Volumetric process repeatability and drift as a function of time
Table 2 summarizes the results of the dot stability over a four hour experimental window. The diameters of the dots are remarkably stable and repeatable as seen from the standard deviation of the dot diameter. Even more notable is the ability of this equipment to achieve a huge range of dot sizes from 300 to 2000 mm with the same hardware setup. The dot size can be varied between these two extremes on the fly while the gantry moves from position to position. Each component thus receives the exact amount of glue irrespective of its size or when it was processed.
| Glue | Smallest
Dot Diameter |
Deviation
|
Largest
Dot Diameter |
Deviation
|
|
| Glue A | 300 µm ± 13@3 σ | 4.9 % | 1800 µm ± 48@3 σ | 3.0 % | |
| Glue B | 330 µm ± 20@3 σ | 5.7 % | 2000 µm ± 67@3 σ | 2.5 % | |
Table 2 Dot Diameter over the course of 4 hours
Figure 4 further depicts the process stability for glue A as a function of processing time. In this experiment, 416 dots of nominally 300 mm each were dispensed and measured. Then the machine was paused and the series repeated after 1 hour and again after 4 hours. As can be observed, there is no measurable process drift. The error margin of all measured points (3 x 416) is less than 5%. Each 300 mm dot weighs about 0.010 mg, as measured by a Mettler microbalance which is also part of the equipment. The results for both glues are similar. Thus we conclude that both glues can be jetted with excellent repeatability, stability and accuracy.
The experiment reveals that using the same piezo pump (VJV 3200) and a single hardware setup, dots of 300 to 1800 mm for glue A and 330 to 2000 mm for glue B can be achieved respectively. This range is sufficient to achieve excellent results for all conceivable applications in electronic manufacturing. With on the fly dot size adjustment and very good repeatability, the need for operator intervention is greatly reduced.

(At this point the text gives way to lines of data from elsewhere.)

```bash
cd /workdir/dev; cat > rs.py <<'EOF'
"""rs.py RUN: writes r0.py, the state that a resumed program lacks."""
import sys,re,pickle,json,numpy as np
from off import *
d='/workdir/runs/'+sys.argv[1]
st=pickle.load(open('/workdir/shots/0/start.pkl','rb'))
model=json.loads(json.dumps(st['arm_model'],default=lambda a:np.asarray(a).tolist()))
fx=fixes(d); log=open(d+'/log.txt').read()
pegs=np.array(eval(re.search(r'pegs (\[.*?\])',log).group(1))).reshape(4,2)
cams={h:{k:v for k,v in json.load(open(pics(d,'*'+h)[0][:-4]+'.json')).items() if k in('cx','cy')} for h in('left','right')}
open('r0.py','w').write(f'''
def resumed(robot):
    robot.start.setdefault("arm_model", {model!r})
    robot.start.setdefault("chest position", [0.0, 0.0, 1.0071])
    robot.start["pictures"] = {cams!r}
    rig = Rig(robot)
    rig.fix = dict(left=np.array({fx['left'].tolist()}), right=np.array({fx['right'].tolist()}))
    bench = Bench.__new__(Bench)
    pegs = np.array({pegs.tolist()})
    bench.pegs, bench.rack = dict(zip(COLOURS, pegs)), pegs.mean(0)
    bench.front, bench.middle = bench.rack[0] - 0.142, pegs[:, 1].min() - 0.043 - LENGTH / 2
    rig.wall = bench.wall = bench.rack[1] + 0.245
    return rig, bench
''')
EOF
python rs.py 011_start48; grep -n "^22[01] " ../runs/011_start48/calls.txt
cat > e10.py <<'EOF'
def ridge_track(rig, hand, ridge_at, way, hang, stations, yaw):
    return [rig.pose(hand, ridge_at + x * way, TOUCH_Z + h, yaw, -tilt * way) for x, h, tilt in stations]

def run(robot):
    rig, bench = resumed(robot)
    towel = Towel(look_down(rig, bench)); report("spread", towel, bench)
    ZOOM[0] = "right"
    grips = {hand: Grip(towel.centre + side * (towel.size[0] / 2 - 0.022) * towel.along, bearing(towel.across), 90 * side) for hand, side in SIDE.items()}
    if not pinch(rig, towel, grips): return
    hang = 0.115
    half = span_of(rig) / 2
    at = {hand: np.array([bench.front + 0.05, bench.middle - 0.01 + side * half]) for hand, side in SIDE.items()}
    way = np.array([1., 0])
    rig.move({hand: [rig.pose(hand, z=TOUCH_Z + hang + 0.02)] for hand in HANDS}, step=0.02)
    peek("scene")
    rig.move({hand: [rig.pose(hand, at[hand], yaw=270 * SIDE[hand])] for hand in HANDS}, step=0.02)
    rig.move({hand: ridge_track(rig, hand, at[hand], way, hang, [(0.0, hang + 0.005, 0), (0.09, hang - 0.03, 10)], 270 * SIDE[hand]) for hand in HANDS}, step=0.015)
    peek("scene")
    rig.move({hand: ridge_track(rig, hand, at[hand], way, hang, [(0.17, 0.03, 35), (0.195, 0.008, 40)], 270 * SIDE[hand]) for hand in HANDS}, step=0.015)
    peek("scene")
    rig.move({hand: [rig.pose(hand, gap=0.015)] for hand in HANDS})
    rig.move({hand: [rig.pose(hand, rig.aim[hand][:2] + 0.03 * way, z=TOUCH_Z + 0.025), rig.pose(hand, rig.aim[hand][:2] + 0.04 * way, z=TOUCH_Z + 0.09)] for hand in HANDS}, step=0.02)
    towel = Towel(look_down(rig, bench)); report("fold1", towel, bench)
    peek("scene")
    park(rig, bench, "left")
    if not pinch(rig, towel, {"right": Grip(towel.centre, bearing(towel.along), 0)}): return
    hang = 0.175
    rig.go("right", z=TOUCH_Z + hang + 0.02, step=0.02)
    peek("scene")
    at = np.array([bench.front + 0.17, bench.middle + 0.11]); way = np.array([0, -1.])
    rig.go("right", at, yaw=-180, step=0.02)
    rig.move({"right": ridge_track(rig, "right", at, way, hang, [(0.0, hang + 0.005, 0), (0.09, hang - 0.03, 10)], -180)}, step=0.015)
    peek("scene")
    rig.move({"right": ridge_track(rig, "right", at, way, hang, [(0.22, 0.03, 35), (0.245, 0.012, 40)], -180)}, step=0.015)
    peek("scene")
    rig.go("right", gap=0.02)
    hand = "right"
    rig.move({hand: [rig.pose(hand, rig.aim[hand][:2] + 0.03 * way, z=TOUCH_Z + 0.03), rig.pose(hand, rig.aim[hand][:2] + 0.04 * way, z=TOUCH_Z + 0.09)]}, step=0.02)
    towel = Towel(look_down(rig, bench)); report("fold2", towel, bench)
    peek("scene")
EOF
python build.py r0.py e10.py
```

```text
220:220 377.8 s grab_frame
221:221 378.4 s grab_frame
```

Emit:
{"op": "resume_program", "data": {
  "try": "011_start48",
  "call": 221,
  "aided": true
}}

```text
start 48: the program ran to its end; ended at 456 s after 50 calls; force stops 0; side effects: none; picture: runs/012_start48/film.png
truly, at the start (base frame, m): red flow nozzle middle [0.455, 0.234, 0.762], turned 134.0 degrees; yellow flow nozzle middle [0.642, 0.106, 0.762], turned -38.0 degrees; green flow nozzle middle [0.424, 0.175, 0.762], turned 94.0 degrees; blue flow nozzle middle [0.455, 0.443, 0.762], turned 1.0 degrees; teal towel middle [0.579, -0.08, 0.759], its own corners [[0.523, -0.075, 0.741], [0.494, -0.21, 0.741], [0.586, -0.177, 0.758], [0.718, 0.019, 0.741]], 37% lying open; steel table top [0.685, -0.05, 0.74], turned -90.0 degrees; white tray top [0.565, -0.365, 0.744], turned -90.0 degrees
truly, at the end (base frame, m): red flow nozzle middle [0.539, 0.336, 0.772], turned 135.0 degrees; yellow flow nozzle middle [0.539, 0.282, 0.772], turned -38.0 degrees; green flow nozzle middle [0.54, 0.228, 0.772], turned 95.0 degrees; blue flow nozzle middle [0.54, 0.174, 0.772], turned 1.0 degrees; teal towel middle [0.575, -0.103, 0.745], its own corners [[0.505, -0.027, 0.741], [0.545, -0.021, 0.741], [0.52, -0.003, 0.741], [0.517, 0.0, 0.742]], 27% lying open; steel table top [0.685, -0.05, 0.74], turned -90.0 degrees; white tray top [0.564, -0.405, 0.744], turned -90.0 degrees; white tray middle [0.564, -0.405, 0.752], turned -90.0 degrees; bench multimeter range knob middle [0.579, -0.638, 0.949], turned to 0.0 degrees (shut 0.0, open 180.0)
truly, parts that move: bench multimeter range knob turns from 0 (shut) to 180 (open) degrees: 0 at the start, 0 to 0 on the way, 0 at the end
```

Process Window for Dot Geometry
But how is it possible to achieve such a wide range of dot sizes using just one hardware setup? Essemtec’s piezo driver is voltage controlled in such a manner that the quality, geometry and energy of each dots can be precisely adjusted while the machine dispenses. Using ePlace software, the dot shape and size can be programmed for each board location if so desired. As can be seen in Figure 5, the aspect ratio (height to diameter) can also be adjusted by changing the dot energy. The energy of each dot can be programmed by changing the slew rate of the piezo voltage, while the open time determines the volume. This degree of freedom is equally important to be able to jet a wide range of materials with varying viscosities. Other factors to observe are the rheological properties of the fluid.
Summary
Glue dispensing processes are seeing a renaissance in today’s electronic manufacturing, driven by the need to place and keep components at a predetermined location, such as in LED lamps. Other drivers are the need for miniaturization, increased mechanical reliability and ease of manufacturing of combined SMT/THT boards. Double sided, reflow soldered boards rely on pad geometry and surface tension to keep the components on the bottom side. Designers can shrink pad geometries, place heavy components on both sides of the board and gain valuable foot print when relying on SMT glue dispensing. Expensive selective soldering processes can equally be eliminated. We have shown that the glue dispensing process is fast, reliable and has a big process window for dot shapes and size.